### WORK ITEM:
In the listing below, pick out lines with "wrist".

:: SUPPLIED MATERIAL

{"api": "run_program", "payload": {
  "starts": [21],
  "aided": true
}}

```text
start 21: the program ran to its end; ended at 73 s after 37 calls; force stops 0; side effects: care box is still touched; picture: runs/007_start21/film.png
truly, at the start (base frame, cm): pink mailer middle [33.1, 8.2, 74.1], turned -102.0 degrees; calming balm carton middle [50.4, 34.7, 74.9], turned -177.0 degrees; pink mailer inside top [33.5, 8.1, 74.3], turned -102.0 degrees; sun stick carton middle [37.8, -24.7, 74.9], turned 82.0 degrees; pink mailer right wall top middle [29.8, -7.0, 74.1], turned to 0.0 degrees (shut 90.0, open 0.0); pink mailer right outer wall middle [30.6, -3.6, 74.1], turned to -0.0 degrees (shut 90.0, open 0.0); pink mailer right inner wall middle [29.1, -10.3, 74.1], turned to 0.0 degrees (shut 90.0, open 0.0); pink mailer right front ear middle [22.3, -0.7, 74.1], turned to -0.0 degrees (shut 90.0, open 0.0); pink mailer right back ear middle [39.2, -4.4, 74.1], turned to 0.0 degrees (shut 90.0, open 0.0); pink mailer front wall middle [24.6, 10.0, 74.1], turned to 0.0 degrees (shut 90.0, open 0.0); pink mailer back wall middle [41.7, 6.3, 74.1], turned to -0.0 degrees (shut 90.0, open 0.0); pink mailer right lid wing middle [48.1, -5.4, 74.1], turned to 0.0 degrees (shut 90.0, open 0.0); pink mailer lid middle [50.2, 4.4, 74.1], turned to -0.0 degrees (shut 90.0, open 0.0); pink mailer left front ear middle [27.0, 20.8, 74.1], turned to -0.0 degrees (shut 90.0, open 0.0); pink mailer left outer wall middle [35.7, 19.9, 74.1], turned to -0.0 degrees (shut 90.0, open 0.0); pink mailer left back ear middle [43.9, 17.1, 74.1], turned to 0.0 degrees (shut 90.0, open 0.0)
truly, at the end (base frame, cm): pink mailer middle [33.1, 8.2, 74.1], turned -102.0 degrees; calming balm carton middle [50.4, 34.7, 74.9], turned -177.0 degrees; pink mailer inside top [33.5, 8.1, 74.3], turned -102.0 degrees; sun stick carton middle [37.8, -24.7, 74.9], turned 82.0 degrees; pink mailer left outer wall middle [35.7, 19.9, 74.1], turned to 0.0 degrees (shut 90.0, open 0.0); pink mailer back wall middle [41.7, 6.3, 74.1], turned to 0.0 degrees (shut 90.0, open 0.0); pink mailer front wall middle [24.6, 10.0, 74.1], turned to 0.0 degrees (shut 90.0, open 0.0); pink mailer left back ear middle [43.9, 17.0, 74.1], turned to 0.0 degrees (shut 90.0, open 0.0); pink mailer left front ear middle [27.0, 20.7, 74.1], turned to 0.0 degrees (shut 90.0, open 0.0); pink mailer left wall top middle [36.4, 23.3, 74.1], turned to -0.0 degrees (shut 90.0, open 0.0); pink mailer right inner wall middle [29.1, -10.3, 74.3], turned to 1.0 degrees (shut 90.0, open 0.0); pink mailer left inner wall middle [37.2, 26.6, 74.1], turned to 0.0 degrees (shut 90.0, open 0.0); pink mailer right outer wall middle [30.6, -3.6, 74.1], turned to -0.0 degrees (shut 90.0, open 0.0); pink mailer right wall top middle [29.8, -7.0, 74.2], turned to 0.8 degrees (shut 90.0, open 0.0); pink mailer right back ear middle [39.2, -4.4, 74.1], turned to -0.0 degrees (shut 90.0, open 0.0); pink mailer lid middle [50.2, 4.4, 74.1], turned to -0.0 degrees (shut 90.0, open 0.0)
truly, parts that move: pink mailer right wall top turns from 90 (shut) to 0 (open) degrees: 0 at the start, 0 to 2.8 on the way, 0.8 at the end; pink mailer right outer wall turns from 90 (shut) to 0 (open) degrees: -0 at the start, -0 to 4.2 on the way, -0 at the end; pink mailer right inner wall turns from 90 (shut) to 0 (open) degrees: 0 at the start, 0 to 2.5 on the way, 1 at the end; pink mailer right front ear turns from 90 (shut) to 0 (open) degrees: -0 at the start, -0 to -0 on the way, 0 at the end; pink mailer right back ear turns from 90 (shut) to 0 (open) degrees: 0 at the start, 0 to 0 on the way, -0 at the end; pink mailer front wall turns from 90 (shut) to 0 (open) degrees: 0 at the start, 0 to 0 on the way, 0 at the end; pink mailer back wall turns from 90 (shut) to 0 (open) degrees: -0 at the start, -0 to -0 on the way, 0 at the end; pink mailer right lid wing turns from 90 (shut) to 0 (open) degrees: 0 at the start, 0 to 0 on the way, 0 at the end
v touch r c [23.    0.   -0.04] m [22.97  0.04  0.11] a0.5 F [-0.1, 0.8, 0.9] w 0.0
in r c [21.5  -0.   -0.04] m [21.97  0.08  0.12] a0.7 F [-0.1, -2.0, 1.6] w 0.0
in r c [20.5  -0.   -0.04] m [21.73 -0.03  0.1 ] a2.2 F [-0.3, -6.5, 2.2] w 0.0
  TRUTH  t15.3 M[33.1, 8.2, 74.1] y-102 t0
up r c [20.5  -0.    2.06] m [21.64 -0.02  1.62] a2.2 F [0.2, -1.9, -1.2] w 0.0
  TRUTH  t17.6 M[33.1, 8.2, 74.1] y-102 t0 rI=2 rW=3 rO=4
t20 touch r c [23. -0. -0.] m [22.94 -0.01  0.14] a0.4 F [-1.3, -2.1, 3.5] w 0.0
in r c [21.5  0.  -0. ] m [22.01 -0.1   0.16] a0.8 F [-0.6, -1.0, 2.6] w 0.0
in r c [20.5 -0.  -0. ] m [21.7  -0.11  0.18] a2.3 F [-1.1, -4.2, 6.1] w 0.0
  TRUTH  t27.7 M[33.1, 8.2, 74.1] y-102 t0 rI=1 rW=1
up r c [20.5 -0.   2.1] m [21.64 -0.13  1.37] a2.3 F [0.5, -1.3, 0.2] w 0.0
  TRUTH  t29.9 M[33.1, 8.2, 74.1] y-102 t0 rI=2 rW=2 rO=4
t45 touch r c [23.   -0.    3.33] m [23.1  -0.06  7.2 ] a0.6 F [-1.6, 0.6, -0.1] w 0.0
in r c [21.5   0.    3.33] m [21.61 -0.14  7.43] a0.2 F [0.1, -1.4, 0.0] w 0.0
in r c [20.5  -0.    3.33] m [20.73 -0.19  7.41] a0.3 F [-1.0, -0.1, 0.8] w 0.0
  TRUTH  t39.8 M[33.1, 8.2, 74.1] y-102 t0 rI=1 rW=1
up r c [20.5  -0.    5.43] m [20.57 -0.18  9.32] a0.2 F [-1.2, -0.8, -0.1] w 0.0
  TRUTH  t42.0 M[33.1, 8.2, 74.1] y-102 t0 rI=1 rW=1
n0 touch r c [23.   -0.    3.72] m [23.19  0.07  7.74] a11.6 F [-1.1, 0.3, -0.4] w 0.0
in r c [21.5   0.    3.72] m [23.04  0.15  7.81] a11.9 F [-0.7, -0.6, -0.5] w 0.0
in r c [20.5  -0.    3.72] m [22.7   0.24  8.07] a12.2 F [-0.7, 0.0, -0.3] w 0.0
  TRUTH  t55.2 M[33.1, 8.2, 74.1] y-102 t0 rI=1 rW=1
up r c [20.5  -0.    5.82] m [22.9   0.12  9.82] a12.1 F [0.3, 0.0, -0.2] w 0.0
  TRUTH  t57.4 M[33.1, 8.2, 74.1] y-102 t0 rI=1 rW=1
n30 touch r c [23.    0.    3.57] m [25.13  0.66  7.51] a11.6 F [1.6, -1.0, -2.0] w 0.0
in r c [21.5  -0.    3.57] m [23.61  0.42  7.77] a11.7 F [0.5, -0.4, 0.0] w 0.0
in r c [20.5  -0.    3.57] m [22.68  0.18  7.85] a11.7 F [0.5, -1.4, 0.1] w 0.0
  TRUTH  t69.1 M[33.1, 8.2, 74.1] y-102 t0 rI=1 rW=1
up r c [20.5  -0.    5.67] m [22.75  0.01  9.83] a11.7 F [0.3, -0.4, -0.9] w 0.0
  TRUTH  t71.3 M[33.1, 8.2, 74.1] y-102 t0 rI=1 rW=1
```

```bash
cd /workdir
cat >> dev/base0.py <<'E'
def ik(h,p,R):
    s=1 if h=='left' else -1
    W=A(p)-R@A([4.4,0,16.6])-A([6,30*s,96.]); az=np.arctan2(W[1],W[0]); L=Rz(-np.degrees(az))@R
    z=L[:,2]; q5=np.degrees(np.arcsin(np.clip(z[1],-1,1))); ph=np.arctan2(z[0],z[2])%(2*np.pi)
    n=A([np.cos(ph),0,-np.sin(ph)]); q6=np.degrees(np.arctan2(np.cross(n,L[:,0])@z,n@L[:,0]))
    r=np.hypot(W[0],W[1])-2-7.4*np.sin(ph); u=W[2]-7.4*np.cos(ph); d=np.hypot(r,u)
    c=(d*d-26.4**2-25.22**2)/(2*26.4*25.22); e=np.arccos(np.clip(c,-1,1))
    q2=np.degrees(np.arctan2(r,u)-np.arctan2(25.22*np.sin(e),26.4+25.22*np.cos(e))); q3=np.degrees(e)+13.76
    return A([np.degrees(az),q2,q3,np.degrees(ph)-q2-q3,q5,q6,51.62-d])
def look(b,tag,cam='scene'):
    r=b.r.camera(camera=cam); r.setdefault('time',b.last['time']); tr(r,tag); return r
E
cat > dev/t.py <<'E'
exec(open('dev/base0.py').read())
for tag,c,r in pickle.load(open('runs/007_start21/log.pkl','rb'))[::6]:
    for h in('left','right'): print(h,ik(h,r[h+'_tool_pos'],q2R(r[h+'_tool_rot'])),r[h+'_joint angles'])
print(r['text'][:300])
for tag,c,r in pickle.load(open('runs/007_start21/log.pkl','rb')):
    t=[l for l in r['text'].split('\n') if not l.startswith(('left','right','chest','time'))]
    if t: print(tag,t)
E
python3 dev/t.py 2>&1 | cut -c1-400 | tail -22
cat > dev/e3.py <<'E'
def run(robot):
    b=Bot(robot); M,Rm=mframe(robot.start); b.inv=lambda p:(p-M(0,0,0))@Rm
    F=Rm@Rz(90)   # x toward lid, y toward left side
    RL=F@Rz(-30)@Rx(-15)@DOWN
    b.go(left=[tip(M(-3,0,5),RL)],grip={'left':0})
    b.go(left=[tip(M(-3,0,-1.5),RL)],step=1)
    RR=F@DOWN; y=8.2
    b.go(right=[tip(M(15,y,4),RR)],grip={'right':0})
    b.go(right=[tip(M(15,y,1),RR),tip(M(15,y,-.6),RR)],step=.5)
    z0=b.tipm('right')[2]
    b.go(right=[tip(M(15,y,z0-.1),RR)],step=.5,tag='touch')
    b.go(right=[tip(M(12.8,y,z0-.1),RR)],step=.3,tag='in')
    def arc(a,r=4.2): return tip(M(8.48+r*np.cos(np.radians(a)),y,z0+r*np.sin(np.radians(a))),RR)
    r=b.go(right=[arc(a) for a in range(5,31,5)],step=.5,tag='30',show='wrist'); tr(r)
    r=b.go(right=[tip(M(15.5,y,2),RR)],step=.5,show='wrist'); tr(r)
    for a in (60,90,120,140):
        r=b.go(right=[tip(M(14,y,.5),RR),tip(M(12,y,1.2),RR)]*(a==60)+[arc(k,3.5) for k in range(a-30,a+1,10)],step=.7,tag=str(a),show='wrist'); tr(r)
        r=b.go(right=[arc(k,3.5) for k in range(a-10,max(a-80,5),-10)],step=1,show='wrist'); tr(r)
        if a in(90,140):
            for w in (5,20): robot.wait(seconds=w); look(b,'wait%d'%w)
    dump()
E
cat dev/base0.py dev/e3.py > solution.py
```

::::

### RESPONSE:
    r=b.go(right=[arc(a) for a in range(5,31,5)],step=.5,tag='30',show='wrist'); tr(r)
    r=b.go(right=[tip(M(15.5,y,2),RR)],step=.5,show='wrist'); tr(r)
        r=b.go(right=[tip(M(14,y,.5),RR),tip(M(12,y,1.2),RR)]*(a==60)+[arc(k,3.5) for k in range(a-30,a+1,10)],step=.7,tag=str(a),show='wrist'); tr(r)
        r=b.go(right=[arc(k,3.5) for k in range(a-10,max(a-80,5),-10)],step=1,show='wrist'); tr(r)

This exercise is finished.